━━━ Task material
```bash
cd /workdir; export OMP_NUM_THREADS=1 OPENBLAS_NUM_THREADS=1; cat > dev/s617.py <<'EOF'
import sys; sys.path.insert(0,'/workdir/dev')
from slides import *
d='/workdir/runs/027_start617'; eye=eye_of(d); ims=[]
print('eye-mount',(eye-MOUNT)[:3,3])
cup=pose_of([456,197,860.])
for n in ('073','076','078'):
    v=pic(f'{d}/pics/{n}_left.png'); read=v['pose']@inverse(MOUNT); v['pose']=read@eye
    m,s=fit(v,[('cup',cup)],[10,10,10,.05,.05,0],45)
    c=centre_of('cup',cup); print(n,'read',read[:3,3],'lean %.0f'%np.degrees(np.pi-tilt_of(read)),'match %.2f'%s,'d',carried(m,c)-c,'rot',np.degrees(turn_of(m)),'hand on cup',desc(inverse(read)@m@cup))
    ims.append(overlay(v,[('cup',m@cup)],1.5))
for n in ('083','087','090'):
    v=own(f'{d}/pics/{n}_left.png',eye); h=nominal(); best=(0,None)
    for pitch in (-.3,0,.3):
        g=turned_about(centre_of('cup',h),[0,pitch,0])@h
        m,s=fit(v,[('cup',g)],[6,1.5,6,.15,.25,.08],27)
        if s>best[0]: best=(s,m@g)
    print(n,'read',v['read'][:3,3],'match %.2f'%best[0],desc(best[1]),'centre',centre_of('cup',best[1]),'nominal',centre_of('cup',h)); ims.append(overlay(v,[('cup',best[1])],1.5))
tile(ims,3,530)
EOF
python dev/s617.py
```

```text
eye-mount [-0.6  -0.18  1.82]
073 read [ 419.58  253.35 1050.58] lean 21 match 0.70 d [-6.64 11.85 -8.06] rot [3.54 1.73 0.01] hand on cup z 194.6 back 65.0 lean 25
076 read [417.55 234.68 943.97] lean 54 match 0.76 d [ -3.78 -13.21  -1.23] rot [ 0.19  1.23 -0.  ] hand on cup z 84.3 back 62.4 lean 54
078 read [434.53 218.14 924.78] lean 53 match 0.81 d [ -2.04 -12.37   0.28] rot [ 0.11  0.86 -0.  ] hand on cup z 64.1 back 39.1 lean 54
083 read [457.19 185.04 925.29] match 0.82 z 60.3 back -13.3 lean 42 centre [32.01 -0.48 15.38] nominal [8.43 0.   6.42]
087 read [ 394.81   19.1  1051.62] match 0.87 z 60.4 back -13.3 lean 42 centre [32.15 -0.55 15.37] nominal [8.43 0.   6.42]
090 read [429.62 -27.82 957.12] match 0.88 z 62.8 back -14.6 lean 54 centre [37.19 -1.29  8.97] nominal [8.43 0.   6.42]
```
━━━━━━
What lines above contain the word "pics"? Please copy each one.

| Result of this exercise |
    v=pic(f'{d}/pics/{n}_left.png'); read=v['pose']@inverse(MOUNT); v['pose']=read@eye
    v=own(f'{d}/pics/{n}_left.png',eye); h=nominal(); best=(0,None)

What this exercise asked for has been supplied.